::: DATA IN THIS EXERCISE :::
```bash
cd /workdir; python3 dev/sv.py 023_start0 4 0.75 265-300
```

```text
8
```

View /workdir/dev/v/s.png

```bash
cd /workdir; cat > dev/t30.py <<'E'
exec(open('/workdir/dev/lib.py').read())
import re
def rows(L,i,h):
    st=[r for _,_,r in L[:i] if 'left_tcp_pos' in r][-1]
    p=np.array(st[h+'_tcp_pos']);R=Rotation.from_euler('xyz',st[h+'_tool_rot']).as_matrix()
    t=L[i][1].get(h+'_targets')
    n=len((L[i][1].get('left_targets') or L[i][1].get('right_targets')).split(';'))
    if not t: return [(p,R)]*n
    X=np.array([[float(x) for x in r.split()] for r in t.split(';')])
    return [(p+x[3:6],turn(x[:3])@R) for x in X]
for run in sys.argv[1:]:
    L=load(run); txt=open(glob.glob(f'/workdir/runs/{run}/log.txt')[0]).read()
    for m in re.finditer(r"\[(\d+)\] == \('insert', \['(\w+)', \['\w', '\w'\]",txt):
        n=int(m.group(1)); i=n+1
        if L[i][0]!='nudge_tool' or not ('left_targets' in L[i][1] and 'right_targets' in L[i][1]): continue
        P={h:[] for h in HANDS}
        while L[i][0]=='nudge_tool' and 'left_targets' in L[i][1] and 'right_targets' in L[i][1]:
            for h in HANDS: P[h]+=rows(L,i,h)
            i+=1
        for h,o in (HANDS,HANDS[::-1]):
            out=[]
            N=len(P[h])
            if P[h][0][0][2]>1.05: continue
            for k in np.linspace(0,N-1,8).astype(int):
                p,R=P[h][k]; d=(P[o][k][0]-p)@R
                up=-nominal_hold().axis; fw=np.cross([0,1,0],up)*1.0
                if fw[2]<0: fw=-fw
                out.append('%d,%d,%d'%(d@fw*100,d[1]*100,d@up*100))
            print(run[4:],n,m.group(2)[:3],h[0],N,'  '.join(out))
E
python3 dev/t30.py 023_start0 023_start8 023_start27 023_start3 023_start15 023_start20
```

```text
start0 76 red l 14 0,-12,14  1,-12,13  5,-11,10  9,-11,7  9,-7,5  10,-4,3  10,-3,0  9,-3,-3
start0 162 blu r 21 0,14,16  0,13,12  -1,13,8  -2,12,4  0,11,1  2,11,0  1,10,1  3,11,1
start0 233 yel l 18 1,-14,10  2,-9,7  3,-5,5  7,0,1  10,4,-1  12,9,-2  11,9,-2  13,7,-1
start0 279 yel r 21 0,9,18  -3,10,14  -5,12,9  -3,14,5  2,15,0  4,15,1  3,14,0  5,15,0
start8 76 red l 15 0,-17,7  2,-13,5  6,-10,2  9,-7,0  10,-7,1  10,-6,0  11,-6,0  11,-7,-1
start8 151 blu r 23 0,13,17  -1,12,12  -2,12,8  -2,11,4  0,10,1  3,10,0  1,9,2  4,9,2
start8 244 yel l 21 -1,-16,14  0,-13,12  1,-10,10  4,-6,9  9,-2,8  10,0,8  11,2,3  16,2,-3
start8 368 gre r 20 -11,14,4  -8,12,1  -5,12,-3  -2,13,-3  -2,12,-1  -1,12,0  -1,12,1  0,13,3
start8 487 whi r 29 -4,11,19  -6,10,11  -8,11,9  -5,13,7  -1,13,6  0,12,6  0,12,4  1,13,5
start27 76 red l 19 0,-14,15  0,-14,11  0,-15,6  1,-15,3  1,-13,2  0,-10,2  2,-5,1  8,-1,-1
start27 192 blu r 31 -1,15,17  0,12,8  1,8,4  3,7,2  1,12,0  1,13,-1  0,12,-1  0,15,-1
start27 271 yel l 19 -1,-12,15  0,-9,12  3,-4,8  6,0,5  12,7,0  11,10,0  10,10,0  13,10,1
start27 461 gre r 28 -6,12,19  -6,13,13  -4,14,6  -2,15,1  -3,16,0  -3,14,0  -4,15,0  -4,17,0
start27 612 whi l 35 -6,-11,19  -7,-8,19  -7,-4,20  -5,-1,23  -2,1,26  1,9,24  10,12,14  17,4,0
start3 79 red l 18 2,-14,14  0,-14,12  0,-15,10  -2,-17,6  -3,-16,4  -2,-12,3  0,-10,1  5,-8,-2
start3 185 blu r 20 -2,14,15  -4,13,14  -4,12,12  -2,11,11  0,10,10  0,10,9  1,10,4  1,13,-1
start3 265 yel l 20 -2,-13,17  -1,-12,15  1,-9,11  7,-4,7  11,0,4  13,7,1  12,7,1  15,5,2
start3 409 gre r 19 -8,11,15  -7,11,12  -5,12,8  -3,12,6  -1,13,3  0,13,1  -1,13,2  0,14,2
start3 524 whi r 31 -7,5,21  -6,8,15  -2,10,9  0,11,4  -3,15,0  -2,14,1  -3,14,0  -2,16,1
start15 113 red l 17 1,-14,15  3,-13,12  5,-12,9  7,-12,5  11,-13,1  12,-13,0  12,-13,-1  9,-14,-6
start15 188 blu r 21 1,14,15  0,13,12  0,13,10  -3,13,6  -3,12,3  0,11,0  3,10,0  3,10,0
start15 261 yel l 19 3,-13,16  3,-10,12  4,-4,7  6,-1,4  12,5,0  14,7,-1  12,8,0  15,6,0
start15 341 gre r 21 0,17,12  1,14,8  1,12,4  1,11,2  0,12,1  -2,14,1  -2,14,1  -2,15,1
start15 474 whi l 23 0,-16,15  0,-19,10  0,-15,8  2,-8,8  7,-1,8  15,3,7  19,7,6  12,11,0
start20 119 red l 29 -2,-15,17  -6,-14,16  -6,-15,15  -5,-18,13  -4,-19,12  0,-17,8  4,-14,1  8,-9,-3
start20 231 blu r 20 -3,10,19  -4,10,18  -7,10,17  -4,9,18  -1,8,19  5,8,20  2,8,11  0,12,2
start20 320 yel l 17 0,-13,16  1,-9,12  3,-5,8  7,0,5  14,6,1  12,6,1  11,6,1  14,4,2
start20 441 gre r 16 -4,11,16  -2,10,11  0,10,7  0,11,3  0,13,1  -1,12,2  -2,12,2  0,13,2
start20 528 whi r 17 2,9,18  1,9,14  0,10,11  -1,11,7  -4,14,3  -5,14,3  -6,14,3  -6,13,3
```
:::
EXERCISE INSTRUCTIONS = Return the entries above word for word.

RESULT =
```bash
cd /workdir; python3 dev/sv.py 023_start0 4 0.75 265-300
```

```text
8
```

View /workdir/dev/v/s.png

```bash
cd /workdir; cat > dev/t30.py <<'E'
exec(open('/workdir/dev/lib.py').read())
import re
def rows(L,i,h):
    st=[r for _,_,r in L[:i] if 'left_tcp_pos' in r][-1]
    p=np.array(st[h+'_tcp_pos']);R=Rotation.from_euler('xyz',st[h+'_tool_rot']).as_matrix()
    t=L[i][1].get(h+'_targets')
    n=len((L[i][1].get('left_targets') or L[i][1].get('right_targets')).split(';'))
    if not t: return [(p,R)]*n
    X=np.array([[float(x) for x in r.split()] for r in t.split(';')])
    return [(p+x[3:6],turn(x[:3])@R) for x in X]
for run in sys.argv[1:]:
    L=load(run); txt=open(glob.glob(f'/workdir/runs/{run}/log.txt')[0]).read()
    for m in re.finditer(r"\[(\d+)\] == \('insert', \['(\w+)', \['\w', '\w'\]",txt):
        n=int(m.group(1)); i=n+1
        if L[i][0]!='nudge_tool' or not ('left_targets' in L[i][1] and 'right_targets' in L[i][1]): continue
        P={h:[] for h in HANDS}
        while L[i][0]=='nudge_tool' and 'left_targets' in L[i][1] and 'right_targets' in L[i][1]:
            for h in HANDS: P[h]+=rows(L,i,h)
            i+=1
        for h,o in (HANDS,HANDS[::-1]):
            out=[]
            N=len(P[h])
            if P[h][0][0][2]>1.05: continue
            for k in np.linspace(0,N-1,8).astype(int):
                p,R=P[h][k]; d=(P[o][k][0]-p)@R
                up=-nominal_hold().axis; fw=np.cross([0,1,0],up)*1.0
                if fw[2]<0: fw=-fw
                out.append('%d,%d,%d'%(d@fw*100,d[1]*100,d@up*100))
            print(run[4:],n,m.group(2)[:3],h[0],N,'  '.join(out))
E
python3 dev/t30.py 023_start0 023_start8 023_start27 023_start3 023_start15 023_start20
```

```text
start0 76 red l 14 0,-12,14  1,-12,13  5,-11,10  9,-11,7  9,-7,5  10,-4,3  10,-3,0  9,-3,-3
start0 162 blu r 21 0,14,16  0,13,12  -1,13,8  -2,12,4  0,11,1  2,11,0  1,10,1  3,11,1
start0 233 yel l 18 1,-14,10  2,-9,7  3,-5,5  7,0,1  10,4,-1  12,9,-2  11,9,-2  13,7,-1
start0 279 yel r 21 0,9,18  -3,10,14  -5,12,9  -3,14,5  2,15,0  4,15,1  3,14,0  5,15,0
start8 76 red l 15 0,-17,7  2,-13,5  6,-10,2  9,-7,0  10,-7,1  10,-6,0  11,-6,0  11,-7,-1
start8 151 blu r 23 0,13,17  -1,12,12  -2,12,8  -2,11,4  0,10,1  3,10,0  1,9,2  4,9,2
start8 244 yel l 21 -1,-16,14  0,-13,12  1,-10,10  4,-6,9  9,-2,8  10,0,8  11,2,3  16,2,-3
start8 368 gre r 20 -11,14,4  -8,12,1  -5,12,-3  -2,13,-3  -2,12,-1  -1,12,0  -1,12,1  0,13,3
start8 487 whi r 29 -4,11,19  -6,10,11  -8,11,9  -5,13,7  -1,13,6  0,12,6  0,12,4  1,13,5
start27 76 red l 19 0,-14,15  0,-14,11  0,-15,6  1,-15,3  1,-13,2  0,-10,2  2,-5,1  8,-1,-1
start27 192 blu r 31 -1,15,17  0,12,8  1,8,4  3,7,2  1,12,0  1,13,-1  0,12,-1  0,15,-1
start27 271 yel l 19 -1,-12,15  0,-9,12  3,-4,8  6,0,5  12,7,0  11,10,0  10,10,0  13,10,1
start27 461 gre r 28 -6,12,19  -6,13,13  -4,14,6  -2,15,1  -3,16,0  -3,14,0  -4,15,0  -4,17,0
start27 612 whi l 35 -6,-11,19  -7,-8,19  -7,-4,20  -5,-1,23  -2,1,26  1,9,24  10,12,14  17,4,0
start3 79 red l 18 2,-14,14  0,-14,12  0,-15,10  -2,-17,6  -3,-16,4  -2,-12,3  0,-10,1  5,-8,-2
start3 185 blu r 20 -2,14,15  -4,13,14  -4,12,12  -2,11,11  0,10,10  0,10,9  1,10,4  1,13,-1
start3 265 yel l 20 -2,-13,17  -1,-12,15  1,-9,11  7,-4,7  11,0,4  13,7,1  12,7,1  15,5,2
start3 409 gre r 19 -8,11,15  -7,11,12  -5,12,8  -3,12,6  -1,13,3  0,13,1  -1,13,2  0,14,2
start3 524 whi r 31 -7,5,21  -6,8,15  -2,10,9  0,11,4  -3,15,0  -2,14,1  -3,14,0  -2,16,1
start15 113 red l 17 1,-14,15  3,-13,12  5,-12,9  7,-12,5  11,-13,1  12,-13,0  12,-13,-1  9,-14,-6
start15 188 blu r 21 1,14,15  0,13,12  0,13,10  -3,13,6  -3,12,3  0,11,0  3,10,0  3,10,0
start15 261 yel l 19 3,-13,16  3,-10,12  4,-4,7  6,-1,4  12,5,0  14,7,-1  12,8,0  15,6,0
start15 341 gre r 21 0,17,12  1,14,8  1,12,4  1,11,2  0,12,1  -2,14,1  -2,14,1  -2,15,1
start15 474 whi l 23 0,-16,15  0,-19,10  0,-15,8  2,-8,8  7,-1,8  15,3,7  19,7,6  12,11,0
start20 119 red l 29 -2,-15,17  -6,-14,16  -6,-15,15  -5,-18,13  -4,-19,12  0,-17,8  4,-14,1  8,-9,-3
start20 231 blu r 20 -3,10,19  -4,10,18  -7,10,17  -4,9,18  -1,8,19  5,8,20  2,8,11  0,12,2
start20 320 yel l 17 0,-13,16  1,-9,12  3,-5,8  7,0,5  14,6,1  12,6,1  11,6,1  14,4,2
start20 441 gre r 16 -4,11,16  -2,10,11  0,10,7  0,11,3  0,13,1  -1,12,2  -2,12,2  0,13,2
start20 528 whi r 17 2,9,18  1,9,14  0,10,11  -1,11,7  -4,14,3  -5,14,3  -6,14,3  -6,13,3
```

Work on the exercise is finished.